Les solutions proposées sont intéressantes : la légalisation du cannabis et de « pourquoi pas toutes les drogues », l’affirmation plus complexe de la race et de ses différences (l’auteure plaide contre l’indifférence à la couleur : « dire que l’on ne se préoccupe pas de la race est présenté comme une vertu disculpatoire alors qu’en réalité ce peut être une forme de cruauté »), la rénovation du système judiciaire, notamment des peines, l’idée de la fin des prisons, etc. Et surtout : « Il ne nous faudra pas céder à l’illusion que nous allons ébranler les fondations de l’ordre racial actuel […] il s’agit d’entamer une conversation ».

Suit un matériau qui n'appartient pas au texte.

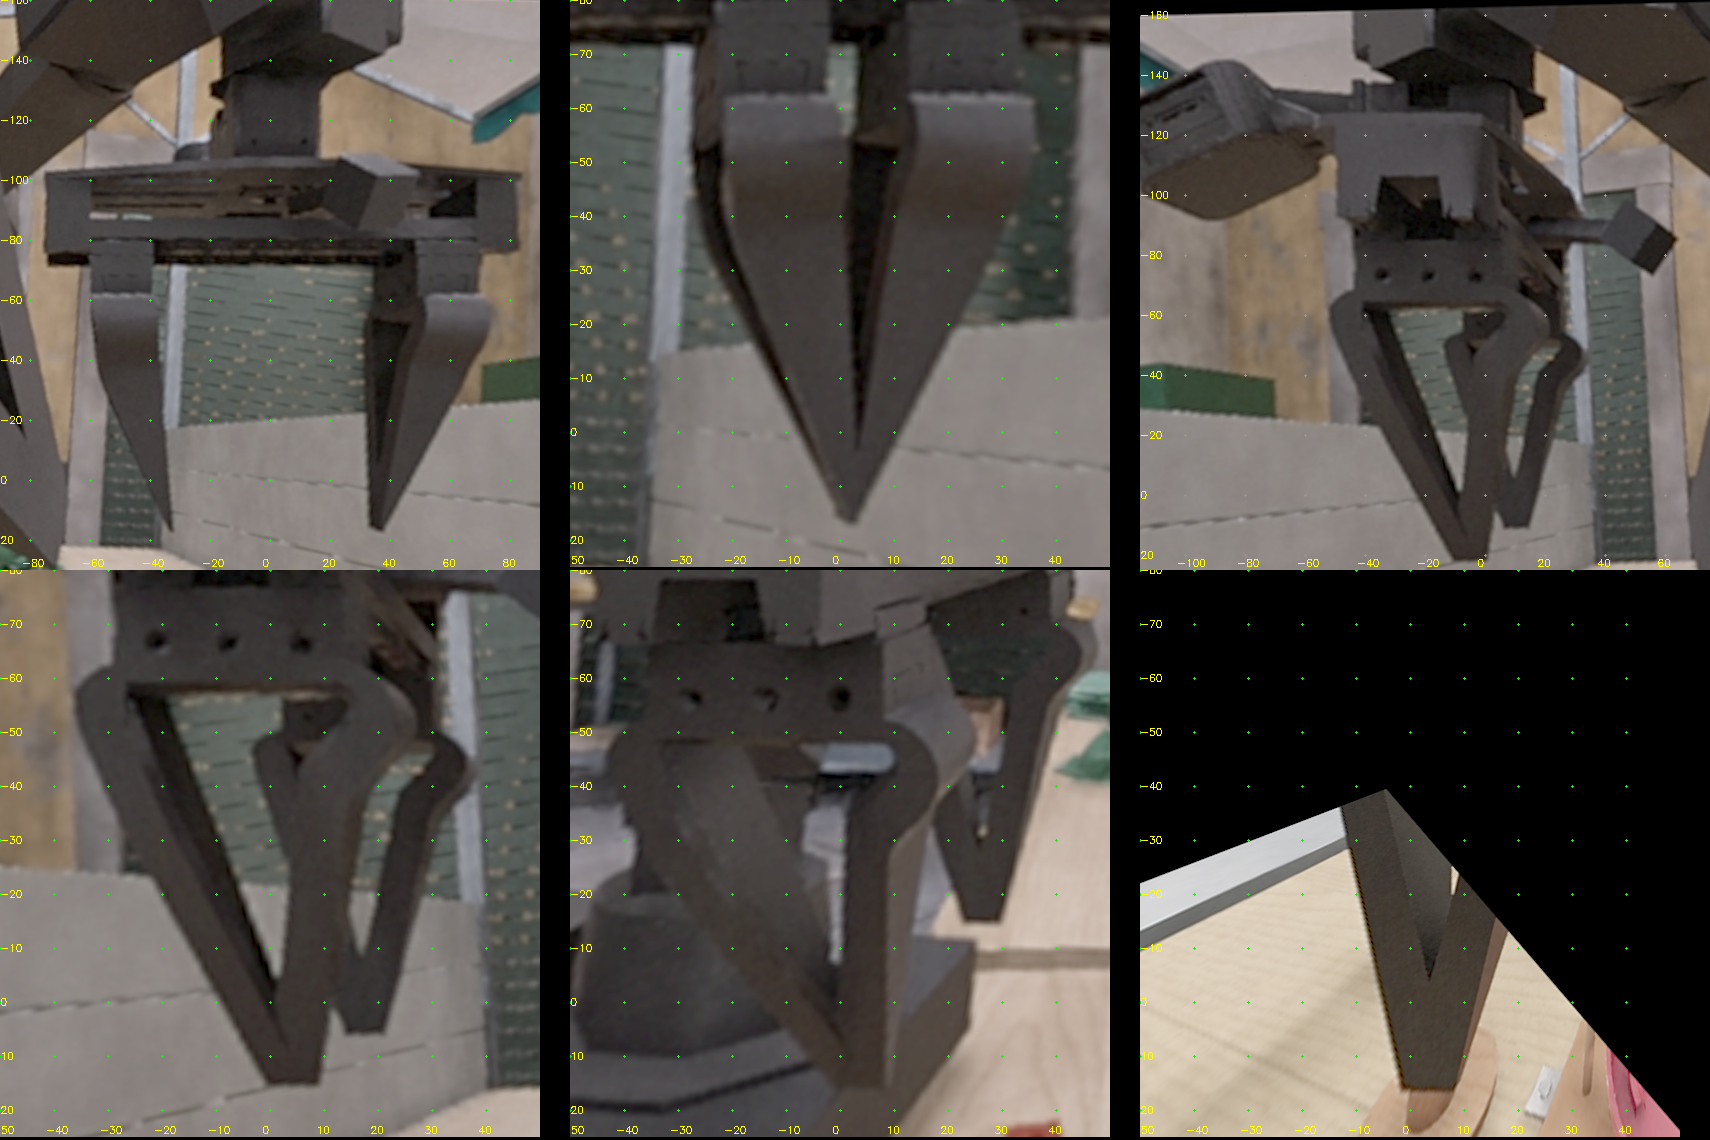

Michelle Alexander, La couleur de la justice, Syllepses

Par sa focale sur le temps long, l’auteure se force à un examen de conscience. Comment juger les mandats Obama ? Comment parler de la question de la race sans mentionner le fait qu’un mirage fait perdre de vue à tout le monde qu’il y a là encore un véritable sujet ? Comment ne pas embarrasser le premier président noir avec ces questions, tout en gardant à l’esprit que rien n’a changé ? Un président qui est à la fois le plus puissant des symboles et qu’il ne faut surtout pas résumer à sa couleur. Et comment régler les problèmes dont il est ici question, si le président, ancien militant de ces idées, n’est pas en mesure d’agir sur elles ? C’est le moment où Michelle Alexander a moins recours aux statistiques, où elle mentionne les lanceurs d’alerte de cette politique de caste raciale, les rappeurs (elle cite même son préféré, Common), Martin Luther King, évidemment, mais aussi Bill Cosby (le livre a été publié aux États-Unis avant les accusations de pédophilie contre le comédien) ou Sydney Poitier.

On sent tout l’égarement d’une nouvelle génération de militants qui ne sait plus trop comment mener le combat, la fatigue aussi de n’avoir aucun nouveau porte-drapeau d’envergure depuis les années 1960. La lassitude de devoir expliquer que la question de la race n’a pas disparu, ni des esprits ni des systèmes, et qu’elle constitue les vestiges d’une réalité si ancienne, que plus personne n’a les yeux pour la voir. Aujourd’hui, la situation des Noirs aux États-Unis est plus que jamais discutée, admise, mais les obstacles politiques qui se dressent devant elle évoluent à nouveau, et les moyens d’agir contre ce système restent à préciser. À la fin du livre, Michelle Alexander exhorte « les jeunes » à s’emparer de ces sujets d’une manière différente, à dépasser les anciens leaders et à radicaliser le propos. Transparaît alors toute la désillusion de celle qui espère surtout que quelqu’un ramasse ce flambeau qui gît au sol, presque éteint.